It's funny that 6 days ago I posted a blog titled: dedication and commitment. Well, what the hell happened to that dedication and commitment?? I think it drove to Gatlinburg with Jenilee and her husband. We ran Saturday morning before she left. We were both very nervous about this week apart and our ability to continue training on our own. I thought that I could do it - I'm in the groove, I'm in the habit, I'll be able to keep it up. The rest of the weekend came and went and by the end of the day Monday I was feeling defeated...defeated by work, defeated by the drive, defeated by my tired, tired body! There was no working out Monday night. Tuesday and Wednesday passed just as badly...fighting to get through the day, crying on my way home, crying some more after I got home, and then getting into bed around 7:30-8:00pm. By the time I turned the TV off last night, around 9:15pm I was feeling pretty worthless. I just "knew" that all hope of me running this race had vanished! I thought to myself -- what was all this work for the past 6 weeks? For me to quit 1 1/2 weeks before the race?
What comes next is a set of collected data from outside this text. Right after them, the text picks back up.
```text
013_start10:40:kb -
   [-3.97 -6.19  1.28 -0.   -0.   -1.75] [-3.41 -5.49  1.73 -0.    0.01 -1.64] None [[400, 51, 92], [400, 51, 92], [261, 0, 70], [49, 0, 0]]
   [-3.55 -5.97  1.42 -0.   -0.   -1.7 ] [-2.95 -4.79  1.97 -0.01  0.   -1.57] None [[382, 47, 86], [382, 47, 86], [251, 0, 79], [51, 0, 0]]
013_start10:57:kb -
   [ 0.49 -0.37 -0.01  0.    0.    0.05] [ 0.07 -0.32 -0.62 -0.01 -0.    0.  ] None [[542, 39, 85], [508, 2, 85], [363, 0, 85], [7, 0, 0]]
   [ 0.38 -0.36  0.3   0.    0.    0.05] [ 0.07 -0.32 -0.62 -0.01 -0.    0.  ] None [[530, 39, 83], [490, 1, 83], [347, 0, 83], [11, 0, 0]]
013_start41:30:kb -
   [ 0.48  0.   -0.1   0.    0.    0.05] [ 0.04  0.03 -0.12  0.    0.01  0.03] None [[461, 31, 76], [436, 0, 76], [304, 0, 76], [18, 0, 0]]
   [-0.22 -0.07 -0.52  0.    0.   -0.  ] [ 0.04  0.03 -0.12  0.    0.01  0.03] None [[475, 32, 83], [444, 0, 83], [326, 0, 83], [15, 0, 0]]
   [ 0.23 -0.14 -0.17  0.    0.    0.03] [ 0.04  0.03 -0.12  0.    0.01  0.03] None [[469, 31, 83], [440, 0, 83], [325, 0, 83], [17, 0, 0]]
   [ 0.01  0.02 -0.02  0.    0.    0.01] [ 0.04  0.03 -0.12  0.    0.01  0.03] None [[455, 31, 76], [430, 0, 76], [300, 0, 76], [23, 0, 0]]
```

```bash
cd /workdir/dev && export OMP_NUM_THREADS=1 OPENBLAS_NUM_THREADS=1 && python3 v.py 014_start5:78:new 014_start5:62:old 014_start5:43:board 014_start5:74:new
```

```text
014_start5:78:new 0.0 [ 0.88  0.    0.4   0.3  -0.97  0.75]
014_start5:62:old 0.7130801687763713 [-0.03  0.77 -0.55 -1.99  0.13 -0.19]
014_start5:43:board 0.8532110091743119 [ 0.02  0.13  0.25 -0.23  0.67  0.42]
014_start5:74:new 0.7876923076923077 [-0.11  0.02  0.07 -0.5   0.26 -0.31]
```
I thought I was making real changes in my life! What about these 9 pounds that I lost?? Am I going to gain them back...PLUS SOME???
I woke up this morning feeling considerably less stressed. I only needed to attend a training today and did not have to worry about any of my students. Throughout the day I came to realize that what went wrong this week had nothing to do with motivation, determination or commitment. It had everything to do with me falling out of touch with my emotions. I reverted back to what I'm going to call "my old self". The emotional eater. That girl who likes to curl up under the covers with a bag of Cheetos when the going gets tough. I recalled the times this week that I bought Doritos (my new emotional food). Work was hard and stressful so instead of pulling on my big girl panties I decided to quit. Quit life!
Step one -- I recognized the problem. Step two -- take back control of your emotions and life. I'm struggling with feelings of loneliness right now. I feel sort of out here all alone with no one here to support me. I didn't really want to unload my stress about work onto anyone, but I just needed someone to tell me that it's okay and that I'm going to be okay. Turns out that person happened to be my momma today. She called me around 5pm. I was still feeling down and still had not worked out. I only talked to her for about a minute but as soon as I got off the phone I put my running shoes on, strapped my iphone to my arm and started off out the front door. I ran down the long windy country road, past the corn fields, past the soy bean fields, and past the Tennessee Walking Horses. I just kept running because it felt so good.
Everyday I realize things about myself that I never knew. Everyday I grow more and more. I am so proud to say that I stopped and listened to my emotions...I did it at the perfect time -- while I was running.
I'm so glad you got back on track! Sorry I didn't catch up with you last night. I forgot my cellphone on the dining room table when Tim and I left for his hockey game.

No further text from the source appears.